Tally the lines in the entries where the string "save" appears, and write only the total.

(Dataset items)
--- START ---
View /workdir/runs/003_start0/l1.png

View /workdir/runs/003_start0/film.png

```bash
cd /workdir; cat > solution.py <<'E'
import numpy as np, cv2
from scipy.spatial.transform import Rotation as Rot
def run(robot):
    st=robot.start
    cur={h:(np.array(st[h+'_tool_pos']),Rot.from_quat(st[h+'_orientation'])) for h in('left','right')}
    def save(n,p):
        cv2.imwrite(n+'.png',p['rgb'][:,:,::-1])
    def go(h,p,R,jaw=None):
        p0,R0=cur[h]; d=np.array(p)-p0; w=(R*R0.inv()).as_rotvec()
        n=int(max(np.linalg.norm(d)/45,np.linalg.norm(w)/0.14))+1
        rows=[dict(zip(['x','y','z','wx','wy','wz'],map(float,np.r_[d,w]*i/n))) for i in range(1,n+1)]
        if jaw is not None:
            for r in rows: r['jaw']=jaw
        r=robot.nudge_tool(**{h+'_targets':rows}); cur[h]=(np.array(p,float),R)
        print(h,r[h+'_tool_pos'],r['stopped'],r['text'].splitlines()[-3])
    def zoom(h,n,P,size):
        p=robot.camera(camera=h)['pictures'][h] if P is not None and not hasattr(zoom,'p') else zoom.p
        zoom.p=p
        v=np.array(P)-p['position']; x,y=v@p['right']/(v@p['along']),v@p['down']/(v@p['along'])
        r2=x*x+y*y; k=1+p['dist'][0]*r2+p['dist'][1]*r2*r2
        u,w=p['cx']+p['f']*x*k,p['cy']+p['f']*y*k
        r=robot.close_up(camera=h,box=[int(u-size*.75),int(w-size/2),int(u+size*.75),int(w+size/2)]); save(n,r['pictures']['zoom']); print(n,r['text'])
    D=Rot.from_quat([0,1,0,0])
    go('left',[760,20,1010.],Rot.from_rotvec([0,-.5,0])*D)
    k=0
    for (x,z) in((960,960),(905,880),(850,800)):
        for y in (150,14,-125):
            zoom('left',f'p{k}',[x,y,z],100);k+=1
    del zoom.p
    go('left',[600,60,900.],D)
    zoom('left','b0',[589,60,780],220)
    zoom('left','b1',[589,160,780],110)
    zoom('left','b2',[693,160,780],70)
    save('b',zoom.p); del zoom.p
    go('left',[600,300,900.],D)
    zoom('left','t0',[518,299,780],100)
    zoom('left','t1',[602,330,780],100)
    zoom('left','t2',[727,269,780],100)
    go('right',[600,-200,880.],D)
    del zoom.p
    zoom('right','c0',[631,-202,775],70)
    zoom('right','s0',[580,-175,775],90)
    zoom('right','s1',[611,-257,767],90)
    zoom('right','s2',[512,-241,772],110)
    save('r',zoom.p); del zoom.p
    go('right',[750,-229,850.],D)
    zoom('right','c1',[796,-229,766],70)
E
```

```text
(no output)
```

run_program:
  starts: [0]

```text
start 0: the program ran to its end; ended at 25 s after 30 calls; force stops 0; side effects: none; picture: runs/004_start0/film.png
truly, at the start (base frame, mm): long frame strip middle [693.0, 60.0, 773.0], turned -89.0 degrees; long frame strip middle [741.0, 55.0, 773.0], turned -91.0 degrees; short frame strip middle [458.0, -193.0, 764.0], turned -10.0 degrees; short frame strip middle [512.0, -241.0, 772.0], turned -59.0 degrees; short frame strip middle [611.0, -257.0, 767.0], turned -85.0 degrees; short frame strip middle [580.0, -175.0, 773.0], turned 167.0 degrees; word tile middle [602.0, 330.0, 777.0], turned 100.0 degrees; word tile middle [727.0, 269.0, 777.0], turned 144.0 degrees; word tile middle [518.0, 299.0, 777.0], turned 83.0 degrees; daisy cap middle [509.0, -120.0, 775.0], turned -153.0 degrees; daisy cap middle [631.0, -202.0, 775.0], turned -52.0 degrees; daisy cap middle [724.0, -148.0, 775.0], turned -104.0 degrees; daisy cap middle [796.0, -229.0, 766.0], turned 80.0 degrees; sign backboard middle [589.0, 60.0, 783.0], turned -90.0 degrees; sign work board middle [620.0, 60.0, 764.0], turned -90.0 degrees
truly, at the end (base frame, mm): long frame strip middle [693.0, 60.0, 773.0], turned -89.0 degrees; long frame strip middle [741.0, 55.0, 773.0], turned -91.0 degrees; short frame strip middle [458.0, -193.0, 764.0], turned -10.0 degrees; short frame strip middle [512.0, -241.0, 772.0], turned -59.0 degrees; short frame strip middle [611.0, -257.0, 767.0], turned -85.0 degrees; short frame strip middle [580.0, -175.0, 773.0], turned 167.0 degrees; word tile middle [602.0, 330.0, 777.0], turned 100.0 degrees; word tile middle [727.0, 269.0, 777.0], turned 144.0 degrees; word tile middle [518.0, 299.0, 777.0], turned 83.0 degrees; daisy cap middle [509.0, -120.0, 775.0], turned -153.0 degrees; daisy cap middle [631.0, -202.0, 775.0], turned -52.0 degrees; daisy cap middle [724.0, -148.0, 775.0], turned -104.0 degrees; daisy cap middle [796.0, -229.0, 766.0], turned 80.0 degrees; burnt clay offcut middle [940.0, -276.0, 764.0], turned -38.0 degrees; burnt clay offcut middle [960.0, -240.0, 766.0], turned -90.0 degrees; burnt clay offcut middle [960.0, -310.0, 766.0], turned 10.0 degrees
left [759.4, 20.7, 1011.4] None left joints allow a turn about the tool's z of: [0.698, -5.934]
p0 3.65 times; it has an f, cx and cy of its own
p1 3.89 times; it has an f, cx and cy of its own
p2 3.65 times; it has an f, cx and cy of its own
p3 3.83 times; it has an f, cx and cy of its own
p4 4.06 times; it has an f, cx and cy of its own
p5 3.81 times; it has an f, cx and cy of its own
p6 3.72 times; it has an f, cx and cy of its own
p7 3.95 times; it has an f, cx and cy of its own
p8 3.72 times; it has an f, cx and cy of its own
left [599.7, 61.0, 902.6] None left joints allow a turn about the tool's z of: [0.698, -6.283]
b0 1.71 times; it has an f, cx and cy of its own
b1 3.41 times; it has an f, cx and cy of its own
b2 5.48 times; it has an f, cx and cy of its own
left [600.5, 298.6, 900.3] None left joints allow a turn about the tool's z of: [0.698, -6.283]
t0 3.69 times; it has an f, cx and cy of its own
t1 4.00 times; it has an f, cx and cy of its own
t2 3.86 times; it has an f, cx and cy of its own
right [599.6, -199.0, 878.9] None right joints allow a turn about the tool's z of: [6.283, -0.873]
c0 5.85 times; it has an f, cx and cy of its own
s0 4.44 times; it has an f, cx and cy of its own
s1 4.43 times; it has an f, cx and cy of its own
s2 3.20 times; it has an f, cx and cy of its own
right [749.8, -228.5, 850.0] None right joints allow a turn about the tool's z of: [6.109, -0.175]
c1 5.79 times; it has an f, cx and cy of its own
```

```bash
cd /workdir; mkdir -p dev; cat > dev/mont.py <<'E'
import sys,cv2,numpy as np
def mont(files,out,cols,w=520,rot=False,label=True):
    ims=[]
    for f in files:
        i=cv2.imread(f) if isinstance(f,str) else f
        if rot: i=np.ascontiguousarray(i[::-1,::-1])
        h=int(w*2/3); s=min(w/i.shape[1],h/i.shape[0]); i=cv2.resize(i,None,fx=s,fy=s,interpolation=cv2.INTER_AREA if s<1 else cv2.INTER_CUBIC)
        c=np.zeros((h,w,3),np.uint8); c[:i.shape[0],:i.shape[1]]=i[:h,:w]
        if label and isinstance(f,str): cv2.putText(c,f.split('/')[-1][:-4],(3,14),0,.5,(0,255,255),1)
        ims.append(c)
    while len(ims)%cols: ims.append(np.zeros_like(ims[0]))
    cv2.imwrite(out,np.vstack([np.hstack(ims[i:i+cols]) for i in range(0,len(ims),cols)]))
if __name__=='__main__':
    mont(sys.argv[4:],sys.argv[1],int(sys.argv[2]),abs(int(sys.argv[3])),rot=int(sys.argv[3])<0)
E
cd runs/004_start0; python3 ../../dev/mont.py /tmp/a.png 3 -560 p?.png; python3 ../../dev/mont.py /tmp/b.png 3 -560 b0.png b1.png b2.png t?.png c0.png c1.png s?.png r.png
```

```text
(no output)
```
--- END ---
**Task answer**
4